The Johnson complaint was filed on November 23, 2004 and alleged that all Big Lots ASMs worked in excess of forty hours per week and were denied overtime compensation as a result of being misclassified as "exempt" employees under the FLSA. The Johnson plaintiffs alleged that "although their formal job descriptions include managerial responsibilities, their actual managerial duties were de minimis and did not meet the criteria for exempt executive employees." Id. at 569. Similarly, Plaintiff here contends that Big Lots improperly classified ASMs as "executive employees" who were exempt from the overtime provisions of the FLSA, even though such employees did not possess the authority to carry out managerial functions and spent in excess of 90 percent of their time performing non-exempt work. The Johnson court conditionally certified the case as a nationwide collective action on July 5, 2005. Id. On June 1, 2007, after two years of discovery, Big Lots moved to decertify the conditional class. Id. The court denied Big Lots' motion to decertify and additional discovery was taken in preparation for trial. Id.

The Johnson litigation proceeded to trial, and at the close of the live portion of trial, Big Lots moved for judgment as a matter of law, or in the alternative, for the court to decertify the matter as a collective action. The trial consisted of 62 hours where each party represented its respective claims and defenses. Johnson, 561 F.Supp.2d at 570. Following the defendant's motion, the court faced the "vexing question of whether the opt-in-plaintiffs are sufficiently similar such that adjudication of their claims based on representative proof may be done in a manner that respects the rights of both parties." Id. at 571. The Johnson court found that the opt-in plaintiffs were not, and therefore decertified the action.

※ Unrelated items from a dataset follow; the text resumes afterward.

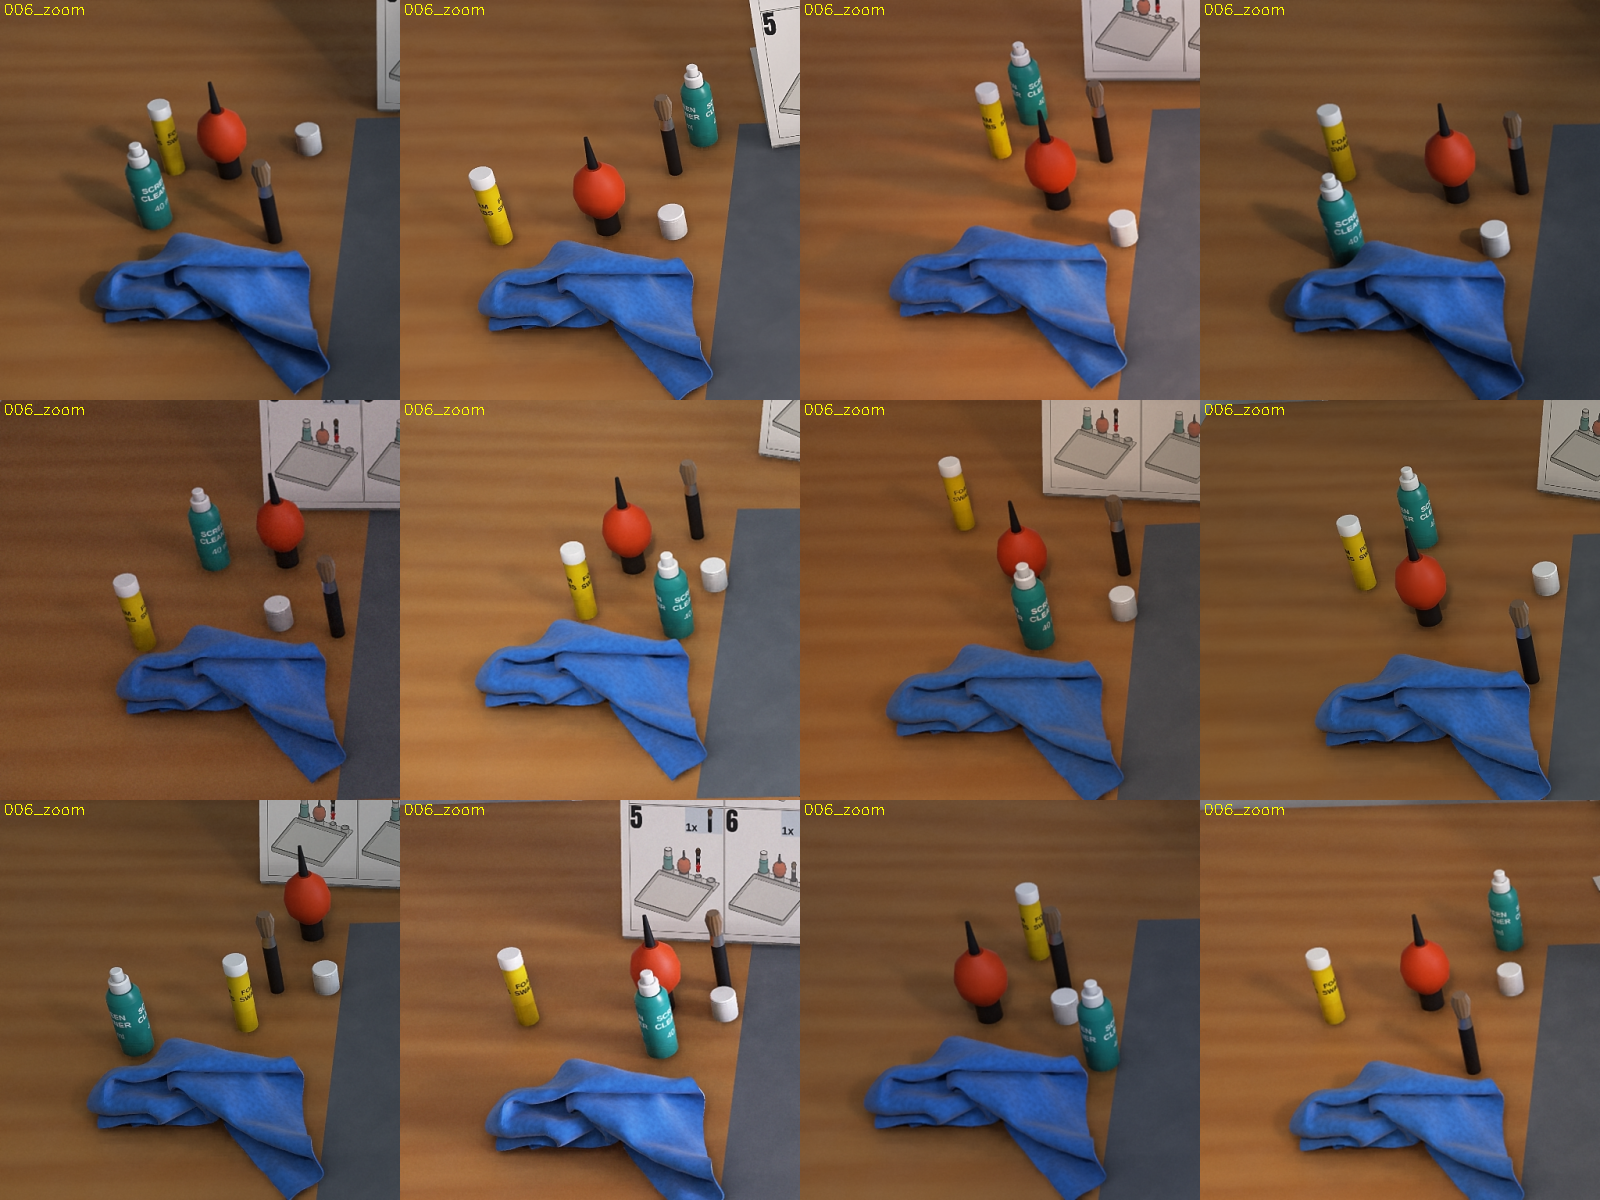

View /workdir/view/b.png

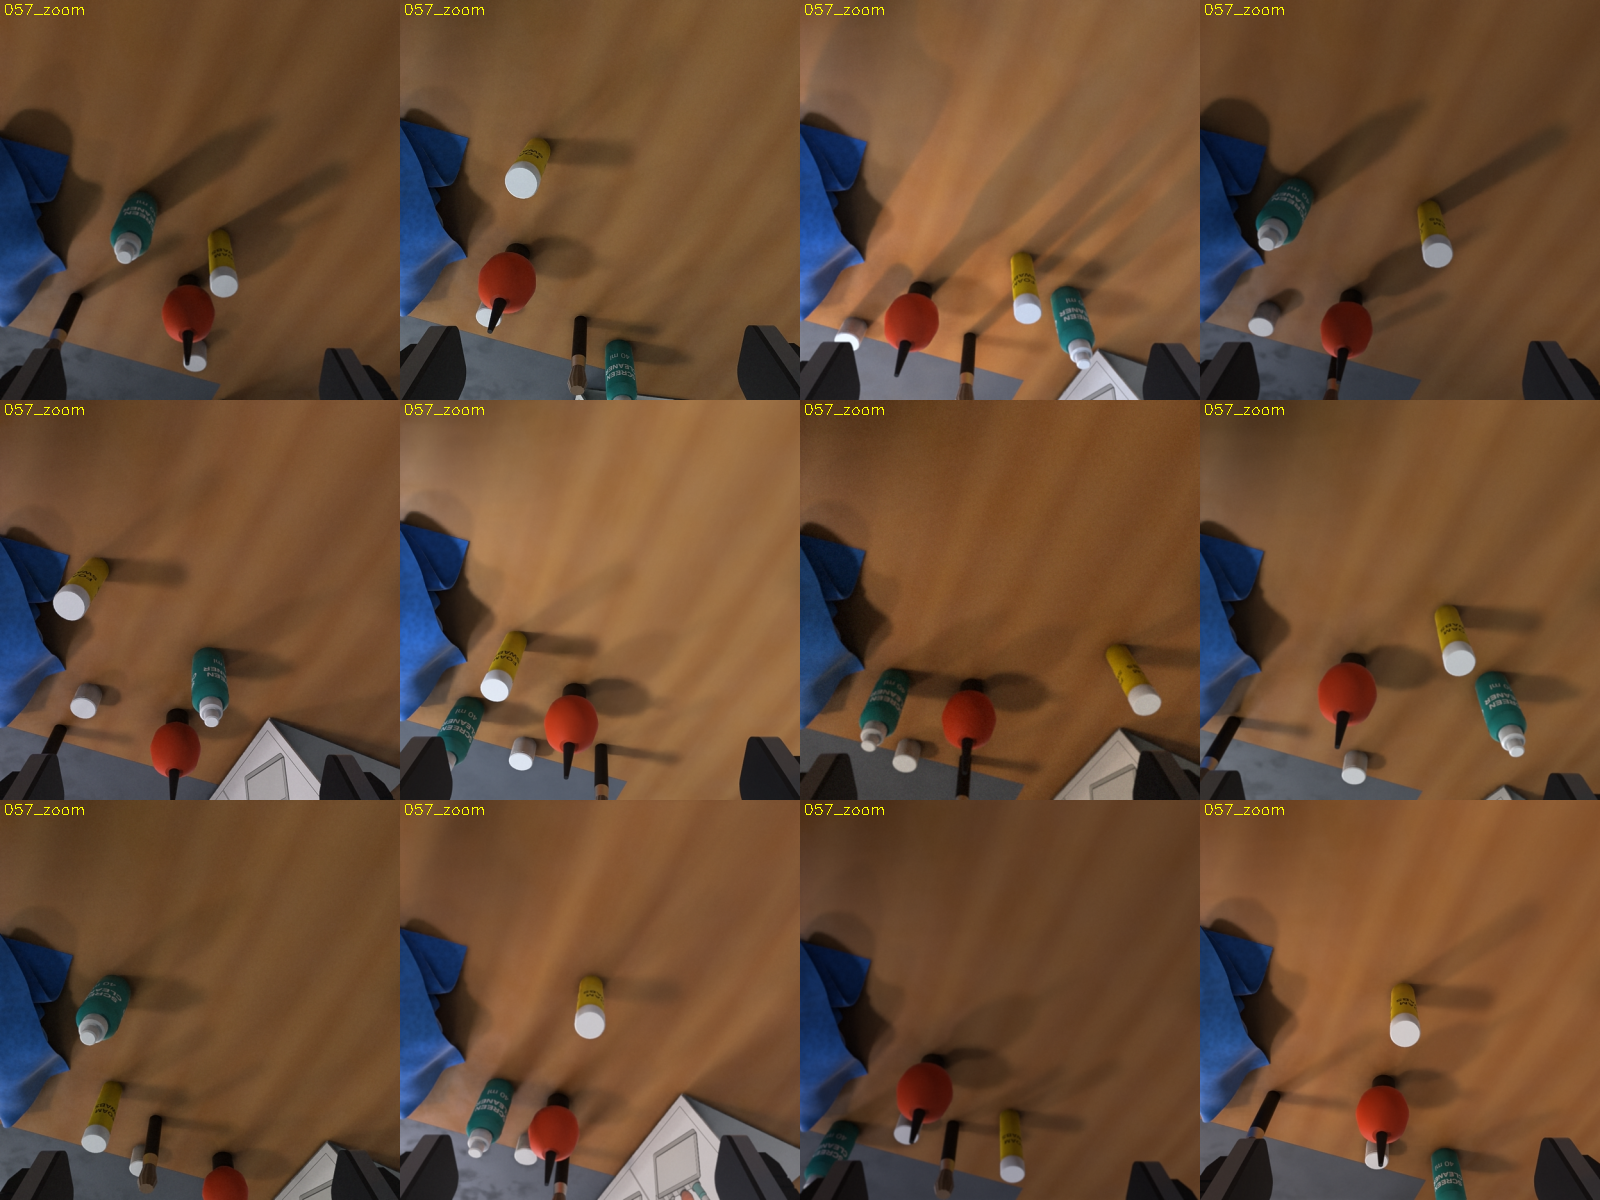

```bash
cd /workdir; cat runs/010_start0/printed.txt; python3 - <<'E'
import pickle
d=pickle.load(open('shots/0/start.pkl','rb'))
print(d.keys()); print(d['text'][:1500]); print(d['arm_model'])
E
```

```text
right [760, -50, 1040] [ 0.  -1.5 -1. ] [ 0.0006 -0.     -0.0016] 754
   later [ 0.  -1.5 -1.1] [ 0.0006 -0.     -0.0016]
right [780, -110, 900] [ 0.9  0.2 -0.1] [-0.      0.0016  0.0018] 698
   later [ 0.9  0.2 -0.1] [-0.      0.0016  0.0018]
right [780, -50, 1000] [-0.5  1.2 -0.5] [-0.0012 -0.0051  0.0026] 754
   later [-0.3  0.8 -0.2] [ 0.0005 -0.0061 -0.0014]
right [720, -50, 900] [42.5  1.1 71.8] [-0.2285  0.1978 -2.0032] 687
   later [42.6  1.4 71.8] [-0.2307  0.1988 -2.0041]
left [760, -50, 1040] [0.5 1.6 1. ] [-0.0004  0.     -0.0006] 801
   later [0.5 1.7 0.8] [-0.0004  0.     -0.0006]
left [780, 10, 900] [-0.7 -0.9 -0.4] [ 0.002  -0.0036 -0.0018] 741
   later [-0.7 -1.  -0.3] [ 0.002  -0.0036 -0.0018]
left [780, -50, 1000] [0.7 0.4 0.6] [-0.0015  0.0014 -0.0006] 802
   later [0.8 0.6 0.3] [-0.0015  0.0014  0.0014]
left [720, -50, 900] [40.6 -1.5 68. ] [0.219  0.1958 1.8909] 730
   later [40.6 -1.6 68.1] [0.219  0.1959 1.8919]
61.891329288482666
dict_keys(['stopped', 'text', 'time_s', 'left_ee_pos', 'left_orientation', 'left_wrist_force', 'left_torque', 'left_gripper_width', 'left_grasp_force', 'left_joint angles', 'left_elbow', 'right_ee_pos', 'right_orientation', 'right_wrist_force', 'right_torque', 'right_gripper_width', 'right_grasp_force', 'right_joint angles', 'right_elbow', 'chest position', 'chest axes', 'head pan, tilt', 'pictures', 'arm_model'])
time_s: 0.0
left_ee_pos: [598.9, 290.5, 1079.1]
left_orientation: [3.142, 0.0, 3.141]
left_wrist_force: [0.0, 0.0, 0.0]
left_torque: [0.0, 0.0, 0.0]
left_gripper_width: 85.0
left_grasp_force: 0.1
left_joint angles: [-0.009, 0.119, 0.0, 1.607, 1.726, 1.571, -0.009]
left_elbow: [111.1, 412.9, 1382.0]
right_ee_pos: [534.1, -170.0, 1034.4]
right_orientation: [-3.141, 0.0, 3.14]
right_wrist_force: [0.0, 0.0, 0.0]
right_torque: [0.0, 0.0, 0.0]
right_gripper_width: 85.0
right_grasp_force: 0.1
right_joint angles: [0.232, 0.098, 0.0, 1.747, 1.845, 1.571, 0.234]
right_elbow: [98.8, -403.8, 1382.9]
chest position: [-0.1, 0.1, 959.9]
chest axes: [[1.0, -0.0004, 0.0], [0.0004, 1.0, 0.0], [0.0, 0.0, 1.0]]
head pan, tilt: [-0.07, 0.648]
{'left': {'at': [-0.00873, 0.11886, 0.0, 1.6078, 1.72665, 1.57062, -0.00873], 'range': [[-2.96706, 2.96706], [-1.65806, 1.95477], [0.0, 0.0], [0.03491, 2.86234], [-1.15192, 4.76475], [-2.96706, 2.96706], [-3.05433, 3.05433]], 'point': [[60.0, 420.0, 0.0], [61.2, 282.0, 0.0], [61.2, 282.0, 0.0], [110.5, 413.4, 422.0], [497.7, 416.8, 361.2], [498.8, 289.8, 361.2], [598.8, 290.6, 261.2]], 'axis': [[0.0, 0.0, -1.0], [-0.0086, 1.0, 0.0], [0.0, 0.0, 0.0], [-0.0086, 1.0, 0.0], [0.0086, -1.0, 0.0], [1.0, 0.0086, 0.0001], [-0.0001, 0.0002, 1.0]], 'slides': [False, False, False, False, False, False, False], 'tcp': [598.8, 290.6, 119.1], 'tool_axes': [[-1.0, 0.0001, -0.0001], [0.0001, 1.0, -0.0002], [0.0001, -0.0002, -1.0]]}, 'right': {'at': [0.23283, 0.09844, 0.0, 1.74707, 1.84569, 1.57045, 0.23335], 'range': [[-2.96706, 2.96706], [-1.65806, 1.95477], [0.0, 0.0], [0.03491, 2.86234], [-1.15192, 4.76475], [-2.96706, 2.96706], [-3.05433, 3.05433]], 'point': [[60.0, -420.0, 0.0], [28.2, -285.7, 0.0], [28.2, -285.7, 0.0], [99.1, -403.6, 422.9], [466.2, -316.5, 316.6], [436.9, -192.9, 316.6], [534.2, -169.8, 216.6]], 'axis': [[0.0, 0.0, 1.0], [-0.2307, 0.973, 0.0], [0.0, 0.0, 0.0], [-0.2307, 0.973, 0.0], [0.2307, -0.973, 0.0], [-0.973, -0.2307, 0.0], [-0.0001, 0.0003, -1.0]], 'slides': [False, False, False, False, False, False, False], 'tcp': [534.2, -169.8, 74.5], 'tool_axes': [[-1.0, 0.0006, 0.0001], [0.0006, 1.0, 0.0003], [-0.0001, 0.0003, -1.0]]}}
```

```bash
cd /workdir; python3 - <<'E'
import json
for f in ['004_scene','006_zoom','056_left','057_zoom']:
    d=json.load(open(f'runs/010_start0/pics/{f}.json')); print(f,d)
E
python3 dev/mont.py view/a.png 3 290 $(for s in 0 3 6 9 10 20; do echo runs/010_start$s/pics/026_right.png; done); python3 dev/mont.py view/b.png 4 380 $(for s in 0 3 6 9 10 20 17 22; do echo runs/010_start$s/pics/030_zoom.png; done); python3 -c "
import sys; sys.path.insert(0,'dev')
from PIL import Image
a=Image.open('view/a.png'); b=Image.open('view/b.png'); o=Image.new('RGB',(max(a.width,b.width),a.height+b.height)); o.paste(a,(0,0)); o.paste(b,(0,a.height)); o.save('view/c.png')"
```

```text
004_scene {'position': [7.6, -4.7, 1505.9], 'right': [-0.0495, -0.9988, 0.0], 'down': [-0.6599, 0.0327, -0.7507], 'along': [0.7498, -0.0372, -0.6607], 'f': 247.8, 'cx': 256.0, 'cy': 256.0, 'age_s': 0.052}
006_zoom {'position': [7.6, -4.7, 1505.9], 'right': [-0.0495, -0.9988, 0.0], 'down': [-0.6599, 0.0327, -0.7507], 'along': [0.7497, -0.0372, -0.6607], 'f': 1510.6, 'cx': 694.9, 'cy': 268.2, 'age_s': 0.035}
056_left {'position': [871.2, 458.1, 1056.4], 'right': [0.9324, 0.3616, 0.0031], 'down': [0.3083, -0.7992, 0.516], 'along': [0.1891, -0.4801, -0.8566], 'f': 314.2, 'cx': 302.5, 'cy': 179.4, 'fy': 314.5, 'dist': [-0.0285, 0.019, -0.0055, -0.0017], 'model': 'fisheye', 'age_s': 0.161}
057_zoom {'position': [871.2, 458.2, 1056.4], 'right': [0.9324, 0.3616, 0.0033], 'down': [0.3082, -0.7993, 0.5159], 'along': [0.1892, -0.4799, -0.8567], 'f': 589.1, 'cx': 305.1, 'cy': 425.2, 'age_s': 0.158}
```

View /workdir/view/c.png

Reaching the conclusion that class certification was inappropriate, the Johnson court stated that:

At a high level of generality opt-in plaintiffs' job duties may be similar in that they are subject to a uniform job description, are required to run individual stores according to corporate policies, and are supervised by store managers. But in terms of individual job duties, the evidence shows that the opt-in plaintiffs have different responsibilities from one another and that individuals themselves will have different duties from day-to-day and within a single day. Such diversity in individual employment situations inhibits Big Lots from proving its statutory exemption defense as to all 936 opt-in plaintiffs on the basis of representative proof. And because the plaintiffs are dissimilar, the Court cannot confidently adjudicate plaintiffs' claims or Big Lots' defense on the merits. Id. at 578-79.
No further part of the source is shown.